Head and neck squamous cell carcinoma (HNSCC) has one of the highest rates of recurrence cases among solid malignancies. Recurrence rates can be reduced by improving positive margins localization. Frozen section analysis (FSA) of resected specimens is the gold standard for intraoperative margin assessment. However, because of the complex 3D anatomy and the significant shrinkage of resected specimens, accurate margin relocation from specimen back onto the resection site based on FSA results remains challenging. We propose a novel deformable registration framework that uses both the pre-resection upper surface and the post-resection site of the specimen to incorporate thickness information into the registration process. The proposed method significantly improves target registration error (TRE), demonstrating enhanced adaptability to thicker specimens. In tongue specimens, the proposed framework improved TRE by up to 33% as compared to prior deformable registration. Notably, tongue specimens exhibit complex 3D anatomies and hold the highest clinical significance compared to other head and neck specimens from the buccal and skin. We analyzed distinct deformation behaviors in different specimens, highlighting the need for tailored deformation strategies. To further aid intraoperative visualization, we also integrated this framework with an augmented reality-based auto-alignment system.
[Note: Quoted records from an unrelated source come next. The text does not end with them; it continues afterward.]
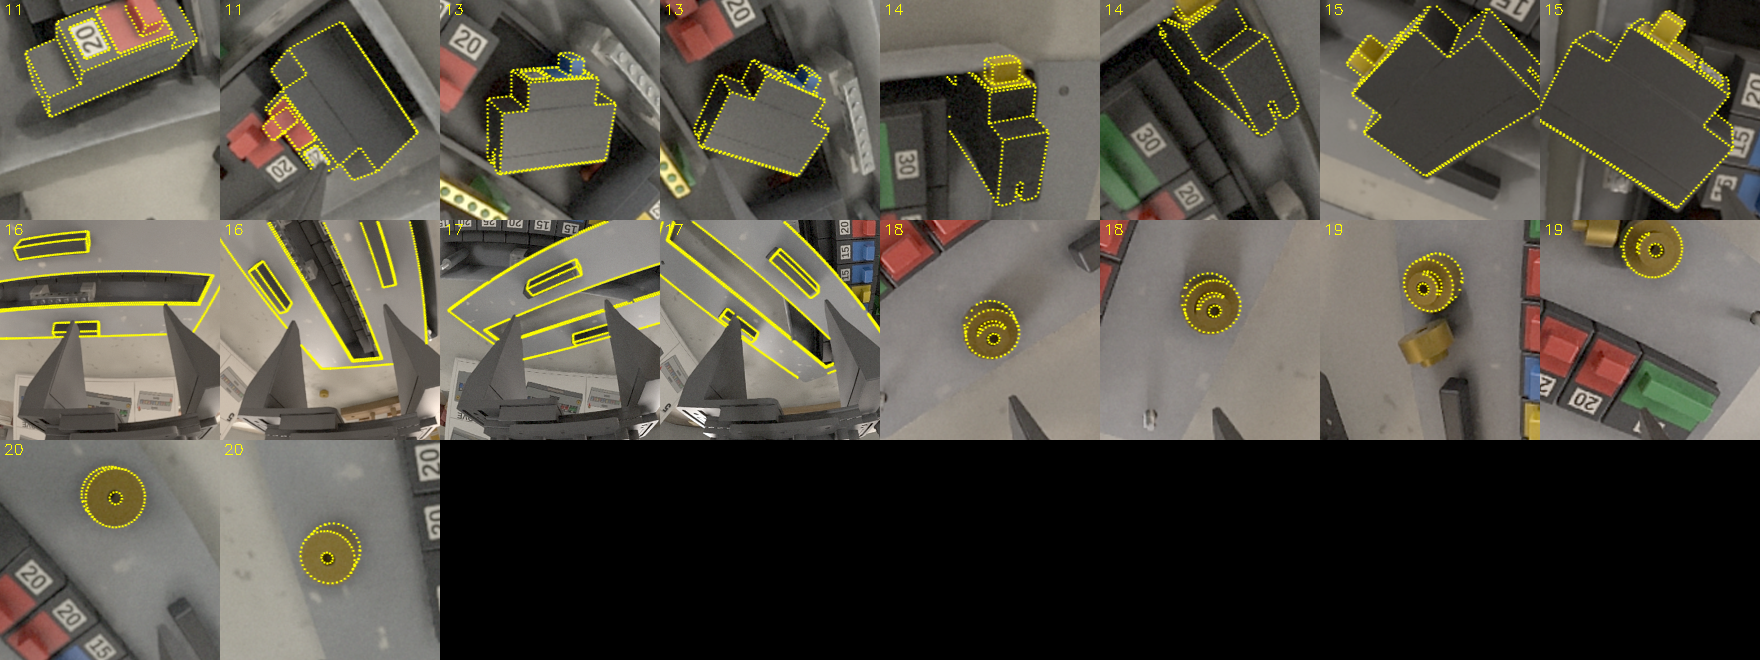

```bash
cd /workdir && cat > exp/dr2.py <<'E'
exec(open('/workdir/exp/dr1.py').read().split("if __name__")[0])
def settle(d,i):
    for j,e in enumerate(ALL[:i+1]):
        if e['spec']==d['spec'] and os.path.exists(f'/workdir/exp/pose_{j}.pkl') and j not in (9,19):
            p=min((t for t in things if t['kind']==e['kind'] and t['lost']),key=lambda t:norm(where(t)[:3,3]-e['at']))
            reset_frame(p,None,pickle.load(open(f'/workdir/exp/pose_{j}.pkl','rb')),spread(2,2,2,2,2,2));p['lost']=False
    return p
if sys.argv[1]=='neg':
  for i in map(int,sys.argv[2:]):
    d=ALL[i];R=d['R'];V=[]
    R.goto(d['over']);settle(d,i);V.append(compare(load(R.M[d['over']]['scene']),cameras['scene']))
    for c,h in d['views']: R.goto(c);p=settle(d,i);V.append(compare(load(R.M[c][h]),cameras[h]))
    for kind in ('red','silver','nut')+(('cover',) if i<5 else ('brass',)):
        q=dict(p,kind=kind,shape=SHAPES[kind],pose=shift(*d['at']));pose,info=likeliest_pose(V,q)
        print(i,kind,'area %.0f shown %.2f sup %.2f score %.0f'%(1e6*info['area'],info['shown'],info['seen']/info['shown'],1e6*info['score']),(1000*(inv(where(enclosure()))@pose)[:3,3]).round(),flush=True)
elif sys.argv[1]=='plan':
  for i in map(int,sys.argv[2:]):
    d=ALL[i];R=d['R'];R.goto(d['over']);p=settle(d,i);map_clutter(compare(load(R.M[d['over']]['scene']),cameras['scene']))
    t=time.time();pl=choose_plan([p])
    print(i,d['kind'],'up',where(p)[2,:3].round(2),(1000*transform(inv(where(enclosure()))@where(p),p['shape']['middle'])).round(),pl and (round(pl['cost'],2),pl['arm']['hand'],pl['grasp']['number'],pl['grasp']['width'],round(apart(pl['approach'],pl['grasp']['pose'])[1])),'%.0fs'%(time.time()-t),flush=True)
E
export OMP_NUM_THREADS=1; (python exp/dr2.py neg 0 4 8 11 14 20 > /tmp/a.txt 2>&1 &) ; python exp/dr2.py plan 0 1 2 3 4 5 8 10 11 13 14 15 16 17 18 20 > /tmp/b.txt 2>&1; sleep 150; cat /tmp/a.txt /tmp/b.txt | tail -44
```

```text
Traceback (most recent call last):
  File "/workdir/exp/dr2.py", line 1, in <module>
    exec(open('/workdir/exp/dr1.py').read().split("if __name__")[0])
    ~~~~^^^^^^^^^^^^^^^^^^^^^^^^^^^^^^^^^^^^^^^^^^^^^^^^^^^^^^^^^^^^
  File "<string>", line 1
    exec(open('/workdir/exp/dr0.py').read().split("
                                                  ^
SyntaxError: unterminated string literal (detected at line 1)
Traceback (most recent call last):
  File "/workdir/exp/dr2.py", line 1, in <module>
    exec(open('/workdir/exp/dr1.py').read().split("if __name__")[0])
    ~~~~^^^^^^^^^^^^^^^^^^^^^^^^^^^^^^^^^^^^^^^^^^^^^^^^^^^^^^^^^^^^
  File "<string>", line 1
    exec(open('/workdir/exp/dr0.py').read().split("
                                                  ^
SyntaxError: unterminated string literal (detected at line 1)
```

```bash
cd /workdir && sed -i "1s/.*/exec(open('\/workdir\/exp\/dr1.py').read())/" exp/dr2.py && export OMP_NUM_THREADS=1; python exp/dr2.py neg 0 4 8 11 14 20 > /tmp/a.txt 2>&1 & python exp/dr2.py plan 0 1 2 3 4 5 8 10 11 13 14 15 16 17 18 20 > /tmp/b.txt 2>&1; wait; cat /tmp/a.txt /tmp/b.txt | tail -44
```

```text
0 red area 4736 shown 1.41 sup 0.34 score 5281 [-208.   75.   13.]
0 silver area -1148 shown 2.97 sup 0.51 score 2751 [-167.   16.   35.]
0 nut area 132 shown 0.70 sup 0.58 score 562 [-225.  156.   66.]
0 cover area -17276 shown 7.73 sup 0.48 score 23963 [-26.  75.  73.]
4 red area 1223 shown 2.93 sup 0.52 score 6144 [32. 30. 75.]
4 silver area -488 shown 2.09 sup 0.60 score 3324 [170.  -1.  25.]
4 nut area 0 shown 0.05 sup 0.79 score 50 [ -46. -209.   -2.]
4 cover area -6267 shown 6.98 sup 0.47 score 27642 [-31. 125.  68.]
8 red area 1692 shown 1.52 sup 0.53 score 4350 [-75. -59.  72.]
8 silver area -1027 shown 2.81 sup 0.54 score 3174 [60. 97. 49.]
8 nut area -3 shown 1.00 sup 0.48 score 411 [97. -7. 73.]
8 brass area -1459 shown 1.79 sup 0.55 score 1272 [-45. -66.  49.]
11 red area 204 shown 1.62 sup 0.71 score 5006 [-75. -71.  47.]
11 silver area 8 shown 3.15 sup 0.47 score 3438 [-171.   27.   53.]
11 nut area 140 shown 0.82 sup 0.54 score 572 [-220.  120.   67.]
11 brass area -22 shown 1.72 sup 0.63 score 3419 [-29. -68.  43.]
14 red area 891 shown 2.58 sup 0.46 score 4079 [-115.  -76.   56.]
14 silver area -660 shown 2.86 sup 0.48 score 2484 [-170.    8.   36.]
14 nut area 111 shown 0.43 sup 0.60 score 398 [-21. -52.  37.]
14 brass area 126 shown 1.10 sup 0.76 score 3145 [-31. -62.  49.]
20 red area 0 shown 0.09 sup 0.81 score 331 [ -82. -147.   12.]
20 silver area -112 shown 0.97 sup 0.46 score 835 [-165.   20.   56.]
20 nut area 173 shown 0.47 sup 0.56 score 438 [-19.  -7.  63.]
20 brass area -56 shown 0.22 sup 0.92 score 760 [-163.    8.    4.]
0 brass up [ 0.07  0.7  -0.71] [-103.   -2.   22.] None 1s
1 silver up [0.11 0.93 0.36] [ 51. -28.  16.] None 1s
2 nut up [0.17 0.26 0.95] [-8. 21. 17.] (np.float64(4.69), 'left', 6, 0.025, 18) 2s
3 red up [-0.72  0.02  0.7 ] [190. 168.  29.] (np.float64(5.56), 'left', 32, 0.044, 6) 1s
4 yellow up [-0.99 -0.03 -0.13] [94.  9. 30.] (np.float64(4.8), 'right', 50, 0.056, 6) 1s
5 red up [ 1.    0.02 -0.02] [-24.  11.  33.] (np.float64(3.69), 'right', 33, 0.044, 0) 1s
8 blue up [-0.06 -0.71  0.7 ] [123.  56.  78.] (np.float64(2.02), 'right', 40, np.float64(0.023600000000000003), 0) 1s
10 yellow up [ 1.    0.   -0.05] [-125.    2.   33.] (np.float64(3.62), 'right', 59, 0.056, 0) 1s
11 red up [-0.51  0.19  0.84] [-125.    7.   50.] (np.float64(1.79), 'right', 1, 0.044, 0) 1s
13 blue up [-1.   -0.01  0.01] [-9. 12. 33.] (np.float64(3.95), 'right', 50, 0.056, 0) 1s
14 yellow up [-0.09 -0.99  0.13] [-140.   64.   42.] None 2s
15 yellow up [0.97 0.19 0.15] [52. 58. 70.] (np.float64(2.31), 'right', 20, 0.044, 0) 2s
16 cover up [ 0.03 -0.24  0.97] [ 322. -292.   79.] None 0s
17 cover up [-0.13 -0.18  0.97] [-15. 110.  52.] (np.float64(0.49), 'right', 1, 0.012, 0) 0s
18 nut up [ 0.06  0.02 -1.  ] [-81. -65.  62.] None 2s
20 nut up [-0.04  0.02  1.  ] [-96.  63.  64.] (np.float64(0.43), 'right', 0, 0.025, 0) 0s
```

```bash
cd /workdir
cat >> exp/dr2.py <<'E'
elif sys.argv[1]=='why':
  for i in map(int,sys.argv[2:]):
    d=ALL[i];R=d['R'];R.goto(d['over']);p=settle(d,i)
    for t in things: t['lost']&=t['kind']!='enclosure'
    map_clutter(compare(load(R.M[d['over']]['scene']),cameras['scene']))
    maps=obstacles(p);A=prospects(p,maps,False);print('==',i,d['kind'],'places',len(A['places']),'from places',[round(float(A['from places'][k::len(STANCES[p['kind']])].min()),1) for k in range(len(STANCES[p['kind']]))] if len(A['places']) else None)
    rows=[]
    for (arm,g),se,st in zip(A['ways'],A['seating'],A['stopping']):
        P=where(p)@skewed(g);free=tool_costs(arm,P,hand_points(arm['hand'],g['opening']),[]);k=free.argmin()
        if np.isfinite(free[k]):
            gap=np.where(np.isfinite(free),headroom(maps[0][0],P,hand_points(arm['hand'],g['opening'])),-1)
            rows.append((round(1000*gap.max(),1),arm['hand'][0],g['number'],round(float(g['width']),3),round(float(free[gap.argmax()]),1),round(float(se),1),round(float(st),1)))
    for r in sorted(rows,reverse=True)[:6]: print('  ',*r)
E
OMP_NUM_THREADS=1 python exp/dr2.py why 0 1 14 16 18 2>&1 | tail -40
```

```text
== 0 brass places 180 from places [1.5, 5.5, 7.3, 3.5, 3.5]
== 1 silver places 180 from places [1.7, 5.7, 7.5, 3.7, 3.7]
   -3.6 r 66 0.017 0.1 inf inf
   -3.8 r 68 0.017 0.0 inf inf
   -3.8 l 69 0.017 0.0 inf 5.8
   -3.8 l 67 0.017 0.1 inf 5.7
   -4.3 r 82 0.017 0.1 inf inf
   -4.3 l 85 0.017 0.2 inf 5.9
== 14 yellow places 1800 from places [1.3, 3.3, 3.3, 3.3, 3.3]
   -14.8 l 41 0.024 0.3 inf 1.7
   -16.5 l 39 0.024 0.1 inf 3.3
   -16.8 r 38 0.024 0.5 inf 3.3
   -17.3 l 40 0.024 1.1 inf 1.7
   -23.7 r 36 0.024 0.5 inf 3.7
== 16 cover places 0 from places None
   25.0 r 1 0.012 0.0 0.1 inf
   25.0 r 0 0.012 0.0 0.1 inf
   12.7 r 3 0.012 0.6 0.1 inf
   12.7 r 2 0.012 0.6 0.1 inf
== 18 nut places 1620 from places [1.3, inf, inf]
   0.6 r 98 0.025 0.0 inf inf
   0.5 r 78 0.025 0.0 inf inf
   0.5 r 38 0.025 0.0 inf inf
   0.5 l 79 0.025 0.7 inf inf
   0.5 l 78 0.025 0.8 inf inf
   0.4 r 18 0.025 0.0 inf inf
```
The combined system can accurately and automatically overlay the deformed 3D specimen mesh with positive margin annotation onto the resection site. With a pilot study of the AR guided framework involving two surgeons, the integrated system improved the surgeons' average target relocation error from 9.8 cm to 4.8 cm.

Paper Structure

This paper contains 8 sections, 5 figures, 2 tables.

Figures (5)

  • Figure 1: The standard of care and proposed tumor resection workflows. In the standard of care, the surgeon relies purely on verbal instructions to locate the positive margin, leading to imprecise re-resection. AR guidance with deformable registration provides additional visual guidance.
  • Figure 2: a) A range of input data for the deformation registration task. b) The expected output of the deformation task.
  • Figure 3: General Workflow of the AR system. a) From post-resection cavity point cloud extracted from the RGB-D camera, we obtain the pose of the post-resection cavity and the ArUco marker. b) The transformation between the ArUco marker and the post-resection cavity. c) The surgeon wearing the HMD can visualize the annotated specimen mesh, automatically overlaid on the post-resection cavity. d) The surgeon places a surgical pin on the target to evaluate end-to-end accuracy.
  • Figure 4: The 3D specimen with rigid registration to post-resection cavity (first row), deformable registration with a post-resection cavity guidance (second row), and the proposed deformable registration with additional pre-resection external surface guidance (third row), respectively.
  • Figure 5: The overall TRE (mm) of four different registration methods. The proposed method significantly outperforms the rigid and similarity registrations, which was not possible with the previous method. *: $p<0.05$.